A breakout raid on a Texas prison farm by the Barrow gang in which two guards were shot (one of whom died) infuriated Texas state officials, who responded by hiring retired Ranger Captain Frank Hamer, a veteran of a hundred gun fights who had been shot 17 times and who had reputedly killed between 50 and 70 men, to track down the Barrow gang and out an end to their criminal careers.

Hamer’s commission was to deliver justice, not bring them back alive.
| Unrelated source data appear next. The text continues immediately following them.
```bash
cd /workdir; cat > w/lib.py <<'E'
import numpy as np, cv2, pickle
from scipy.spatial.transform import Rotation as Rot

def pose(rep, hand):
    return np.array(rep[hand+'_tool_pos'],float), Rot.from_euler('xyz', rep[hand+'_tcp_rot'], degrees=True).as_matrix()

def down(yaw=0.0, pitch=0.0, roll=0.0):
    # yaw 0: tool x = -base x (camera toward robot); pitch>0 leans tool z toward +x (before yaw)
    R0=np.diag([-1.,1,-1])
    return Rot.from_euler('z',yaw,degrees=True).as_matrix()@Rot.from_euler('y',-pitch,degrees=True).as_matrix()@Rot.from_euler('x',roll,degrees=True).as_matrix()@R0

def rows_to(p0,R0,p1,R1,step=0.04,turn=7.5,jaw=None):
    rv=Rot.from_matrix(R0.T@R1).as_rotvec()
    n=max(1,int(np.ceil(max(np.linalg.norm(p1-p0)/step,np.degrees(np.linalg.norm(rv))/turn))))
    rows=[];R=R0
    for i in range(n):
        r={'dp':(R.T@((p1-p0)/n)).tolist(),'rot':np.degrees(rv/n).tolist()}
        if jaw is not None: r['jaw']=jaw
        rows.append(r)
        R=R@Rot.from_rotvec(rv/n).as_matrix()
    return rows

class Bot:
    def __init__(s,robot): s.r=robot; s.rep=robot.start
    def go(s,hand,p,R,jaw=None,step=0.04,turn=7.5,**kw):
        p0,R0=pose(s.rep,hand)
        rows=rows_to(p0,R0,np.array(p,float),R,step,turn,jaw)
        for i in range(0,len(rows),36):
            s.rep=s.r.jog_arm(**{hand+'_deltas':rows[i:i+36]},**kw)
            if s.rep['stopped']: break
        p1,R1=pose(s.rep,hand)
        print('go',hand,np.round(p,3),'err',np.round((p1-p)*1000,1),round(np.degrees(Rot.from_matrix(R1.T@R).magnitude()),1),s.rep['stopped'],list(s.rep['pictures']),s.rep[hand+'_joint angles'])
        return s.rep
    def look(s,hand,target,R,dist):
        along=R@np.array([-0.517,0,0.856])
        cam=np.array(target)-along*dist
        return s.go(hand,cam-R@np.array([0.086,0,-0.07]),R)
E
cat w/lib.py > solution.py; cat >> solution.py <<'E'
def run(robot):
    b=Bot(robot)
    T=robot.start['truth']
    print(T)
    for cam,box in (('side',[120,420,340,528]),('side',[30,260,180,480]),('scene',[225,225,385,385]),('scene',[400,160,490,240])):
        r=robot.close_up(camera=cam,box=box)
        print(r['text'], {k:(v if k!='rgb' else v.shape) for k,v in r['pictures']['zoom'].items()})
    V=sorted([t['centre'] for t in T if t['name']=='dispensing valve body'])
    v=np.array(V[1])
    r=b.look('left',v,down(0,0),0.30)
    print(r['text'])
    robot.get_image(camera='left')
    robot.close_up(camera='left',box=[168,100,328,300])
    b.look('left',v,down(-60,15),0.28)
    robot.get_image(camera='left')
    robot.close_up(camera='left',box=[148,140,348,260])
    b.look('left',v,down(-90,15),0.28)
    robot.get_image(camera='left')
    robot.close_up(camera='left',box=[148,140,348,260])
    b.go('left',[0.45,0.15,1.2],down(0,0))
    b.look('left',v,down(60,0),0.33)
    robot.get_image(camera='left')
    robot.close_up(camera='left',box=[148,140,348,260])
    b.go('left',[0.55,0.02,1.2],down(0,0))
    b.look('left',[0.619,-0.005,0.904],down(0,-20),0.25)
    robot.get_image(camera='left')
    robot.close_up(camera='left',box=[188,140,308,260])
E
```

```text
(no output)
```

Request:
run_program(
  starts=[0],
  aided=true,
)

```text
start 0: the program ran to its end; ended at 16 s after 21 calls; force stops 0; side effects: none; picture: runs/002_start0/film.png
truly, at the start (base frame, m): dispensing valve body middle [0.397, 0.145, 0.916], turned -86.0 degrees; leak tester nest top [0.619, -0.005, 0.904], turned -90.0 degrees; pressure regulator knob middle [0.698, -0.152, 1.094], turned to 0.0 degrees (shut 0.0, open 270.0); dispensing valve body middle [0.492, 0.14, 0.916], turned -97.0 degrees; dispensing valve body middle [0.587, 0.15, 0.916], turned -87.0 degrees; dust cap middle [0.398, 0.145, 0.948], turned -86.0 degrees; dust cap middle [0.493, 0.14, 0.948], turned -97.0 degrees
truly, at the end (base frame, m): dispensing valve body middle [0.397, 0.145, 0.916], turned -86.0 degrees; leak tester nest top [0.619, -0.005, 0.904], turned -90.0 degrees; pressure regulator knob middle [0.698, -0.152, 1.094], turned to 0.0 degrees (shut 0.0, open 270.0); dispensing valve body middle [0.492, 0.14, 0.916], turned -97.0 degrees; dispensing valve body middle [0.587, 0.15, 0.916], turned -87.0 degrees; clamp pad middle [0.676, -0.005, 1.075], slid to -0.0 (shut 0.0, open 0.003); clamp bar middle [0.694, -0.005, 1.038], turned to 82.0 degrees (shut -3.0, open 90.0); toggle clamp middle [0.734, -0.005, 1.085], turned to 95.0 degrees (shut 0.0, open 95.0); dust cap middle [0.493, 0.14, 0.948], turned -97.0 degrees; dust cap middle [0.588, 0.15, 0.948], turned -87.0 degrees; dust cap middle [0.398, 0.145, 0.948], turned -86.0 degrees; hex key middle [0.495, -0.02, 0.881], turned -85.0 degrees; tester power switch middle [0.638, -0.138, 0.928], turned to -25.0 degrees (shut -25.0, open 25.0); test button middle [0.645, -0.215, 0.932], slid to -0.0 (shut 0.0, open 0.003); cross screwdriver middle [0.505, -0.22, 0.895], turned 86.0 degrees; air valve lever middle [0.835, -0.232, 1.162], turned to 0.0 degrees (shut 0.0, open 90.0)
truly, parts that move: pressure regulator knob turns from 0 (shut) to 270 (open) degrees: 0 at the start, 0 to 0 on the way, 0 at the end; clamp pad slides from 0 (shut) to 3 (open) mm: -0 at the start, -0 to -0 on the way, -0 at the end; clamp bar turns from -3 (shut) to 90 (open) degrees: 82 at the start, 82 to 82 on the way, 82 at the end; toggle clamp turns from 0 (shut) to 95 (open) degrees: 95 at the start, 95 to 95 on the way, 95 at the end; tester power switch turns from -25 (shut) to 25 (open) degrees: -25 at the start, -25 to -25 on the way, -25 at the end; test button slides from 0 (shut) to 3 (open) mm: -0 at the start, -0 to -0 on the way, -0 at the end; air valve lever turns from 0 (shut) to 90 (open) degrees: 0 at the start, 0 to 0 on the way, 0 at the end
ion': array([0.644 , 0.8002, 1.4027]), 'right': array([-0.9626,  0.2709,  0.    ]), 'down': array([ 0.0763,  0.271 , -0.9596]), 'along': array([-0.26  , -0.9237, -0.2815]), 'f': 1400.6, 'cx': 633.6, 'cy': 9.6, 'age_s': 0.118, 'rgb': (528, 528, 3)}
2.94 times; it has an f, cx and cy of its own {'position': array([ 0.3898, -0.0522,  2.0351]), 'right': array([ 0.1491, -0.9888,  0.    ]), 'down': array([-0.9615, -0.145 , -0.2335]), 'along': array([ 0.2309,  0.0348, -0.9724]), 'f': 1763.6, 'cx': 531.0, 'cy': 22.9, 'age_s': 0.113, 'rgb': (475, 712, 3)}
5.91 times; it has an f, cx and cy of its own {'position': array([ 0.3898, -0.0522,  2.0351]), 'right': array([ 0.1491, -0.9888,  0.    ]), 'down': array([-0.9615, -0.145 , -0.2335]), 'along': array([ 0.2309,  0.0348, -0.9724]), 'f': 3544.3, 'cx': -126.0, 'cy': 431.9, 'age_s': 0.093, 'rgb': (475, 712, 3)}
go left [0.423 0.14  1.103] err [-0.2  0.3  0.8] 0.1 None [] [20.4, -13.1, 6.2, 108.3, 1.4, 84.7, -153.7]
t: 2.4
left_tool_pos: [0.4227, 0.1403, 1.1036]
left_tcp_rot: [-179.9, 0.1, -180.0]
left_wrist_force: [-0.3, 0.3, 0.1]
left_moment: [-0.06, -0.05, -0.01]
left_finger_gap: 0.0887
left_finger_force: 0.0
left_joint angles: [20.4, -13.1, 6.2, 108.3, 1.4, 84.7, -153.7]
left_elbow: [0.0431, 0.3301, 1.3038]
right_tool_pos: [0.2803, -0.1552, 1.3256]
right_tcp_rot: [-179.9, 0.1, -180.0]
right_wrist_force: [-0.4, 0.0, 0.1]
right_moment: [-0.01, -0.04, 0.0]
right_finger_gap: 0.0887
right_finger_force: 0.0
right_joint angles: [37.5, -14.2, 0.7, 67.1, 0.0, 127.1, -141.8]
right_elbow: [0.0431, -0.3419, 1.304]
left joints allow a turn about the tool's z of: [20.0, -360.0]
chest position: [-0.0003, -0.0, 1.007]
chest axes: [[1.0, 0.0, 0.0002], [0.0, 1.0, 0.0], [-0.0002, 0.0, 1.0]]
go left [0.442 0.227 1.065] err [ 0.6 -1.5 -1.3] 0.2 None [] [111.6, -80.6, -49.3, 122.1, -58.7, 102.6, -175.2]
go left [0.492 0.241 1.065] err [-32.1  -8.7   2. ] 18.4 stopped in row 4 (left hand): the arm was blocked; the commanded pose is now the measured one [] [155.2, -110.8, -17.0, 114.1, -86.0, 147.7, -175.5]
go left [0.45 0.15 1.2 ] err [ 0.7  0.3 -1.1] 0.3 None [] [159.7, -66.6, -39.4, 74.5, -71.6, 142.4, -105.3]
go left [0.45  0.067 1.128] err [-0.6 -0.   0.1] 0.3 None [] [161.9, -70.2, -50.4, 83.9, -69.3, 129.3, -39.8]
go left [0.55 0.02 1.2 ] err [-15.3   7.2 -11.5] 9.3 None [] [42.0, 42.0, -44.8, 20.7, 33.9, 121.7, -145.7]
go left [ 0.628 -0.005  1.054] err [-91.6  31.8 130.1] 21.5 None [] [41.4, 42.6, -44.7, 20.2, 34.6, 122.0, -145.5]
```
He was encouraged to trap the gang, making sure the correctness of his identification of the suspects, and then to just “shoot everybody in sight.” Part of Hamer’s compensation for the manhunt included authorization to appropriate as trophies the weapons and personal effects of the criminals.

Hamer caught up with Bonnie and Clyde on a rural highway in Louisiana with an ambush by six lawmen, armed with a Browning Automatic Rifle, Winchesters, and two Remington semiautomatic rifles. The outlaws’ car was riddled with bullets before either had a chance to shoot back.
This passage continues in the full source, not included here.